First, thank you Dan, (that wasn't static by the way, I really did mean to say you are an awesome brother). Of course it's all due in part to my superior example as your older sister.
To everyone who has left comments sans "What an informative and interesting take on a very relevant subject..." by generic viagra, thanks for the well wishes.
Anna Maria is very sweet and her features finely chiseled. She is the smallest non-premie I've had and we all keep marveling over how tiny she is; and are enjoying the snow days and the deliberate slowness of the world that a new baby and six to eight inches of wet snow demand.
My mom corrected my memory; it was Saint Joseph's, not Saint Luke's --Saint Luke's is where Will was born.
Every time I go to the hospital, I get to retell my whole health life story and it brings me more stories. For those who aren't privy to my past, I was a 2 lb 11 onz baby myself back in 1966. Every once in a while, I go to the grocery store and try to pick out a chicken to see just how small that was. The intubation tubes back then were brittle by comparison with modern plastic catheters. This was before medicine had that wonderful steroid that helps open the lungs and assist premies to breathe without undue stress upon birth. The catheter came out at some point and in the haste of trying to re-stabilize me, the tubing probably broke my right vocal cord bone, dislocating it and leaving me with half the airway of a normal 2 lb 11 onz baby. Think Swizzle stick for a snorkeling tube and you get an idea of how much air was getting to my lungs.
The anestsisiologist present at my birth had taken to me and asked every medical professional, even flying to Boston to consult at Children's instead of going to a scheduled conference to determine what to do because I was retracting. The decision was unanimous. "Trache." and so I was. You know the part about staying in the hospital now until I was almost six months. The tracheotomy stayed for 8 years. I really never thought about it much until after it was taken away, you can't know what you never experienced so I never gave it much mind, it simply was.
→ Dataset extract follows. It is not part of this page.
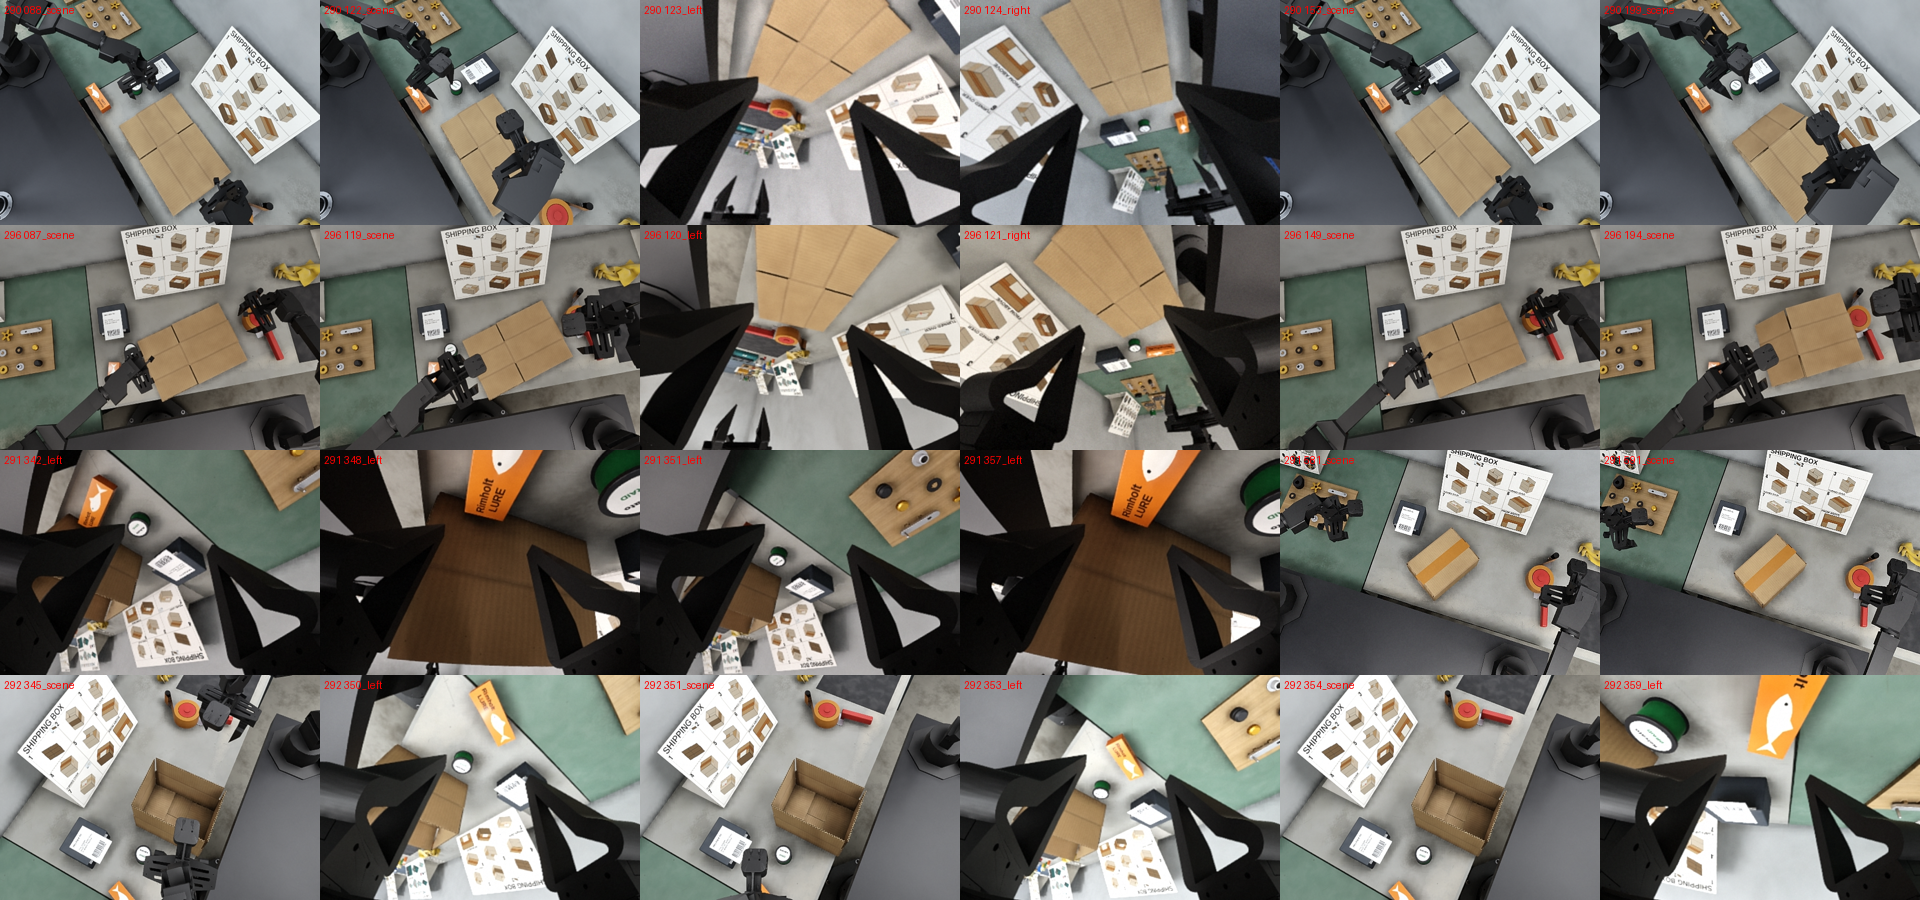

But there were effects left to linger from that experience, I learned to fish early because I couldn't swim. I think I still love fishing more than swimming for that reason. I remember the first week after I got rid of the tracheotomy riding my bike against orders from the doctor. I know the bike felt faster and that I've never quite felt that flying freedom I experienced that day. I have a larger scar on my neck because of it, but the memory of that moment is bigger.
But you start telling this story and there is always so much more than can be explained by a single blog entry or even a slew...because there's the fact that we went to a charismatic retreat when I was six and the participants prayed for my neck to be healed and that weekend was the first time my mom was ever able to plug my trache up and have me not instantly turn blue.
Aparently I watched tv for a few minutes before deciding to go out and ride my bike. My mom watched as I rode fearing I would collapse. I didn't. Two years later, my dad took me to James Avery (Tx silversmith) after the surgery to get rid of the trache. I picked out a silver dove decending. He bought my mom a gold sand dollar pendant. It has the date the trache was removed engraved on the back.
To this day, I don't feel right if I'm not wearing my dove and I feel the closest affinity to the Holy Spirit. It is like a wedding ring to my neck.
And all these little stories merge and reveal deeper patterns that one cannot see when one is in the process of being woven into other people's lives, they indicate the deeper tapestry envisioned by God when He loved each of us into existence. As an amature weaver, I can only see some of the threads, but I know I've got to hold on to the 12 here and all the family and friends I've been given.
So when I told my brother "God is not Random," it was because my first nurse asked me about my Catholicism as she waited patiently for her boyfriend of five years who was also waiting for her, to find a new job so they could marry and he could provide for their family if they were blessed with children. Having had a six year courtship myself, I knew how hard this is and then she peeled open, about how people don't understand but I could see the great beauty and gift she was revealing by her sacrifice and his, both showing great courage in a world that does not know the value of "waiting in joyful hope." It struck me as God's humor to give me a nurse living the theme we'd chosen for this year when I was feeling impatient about delivery.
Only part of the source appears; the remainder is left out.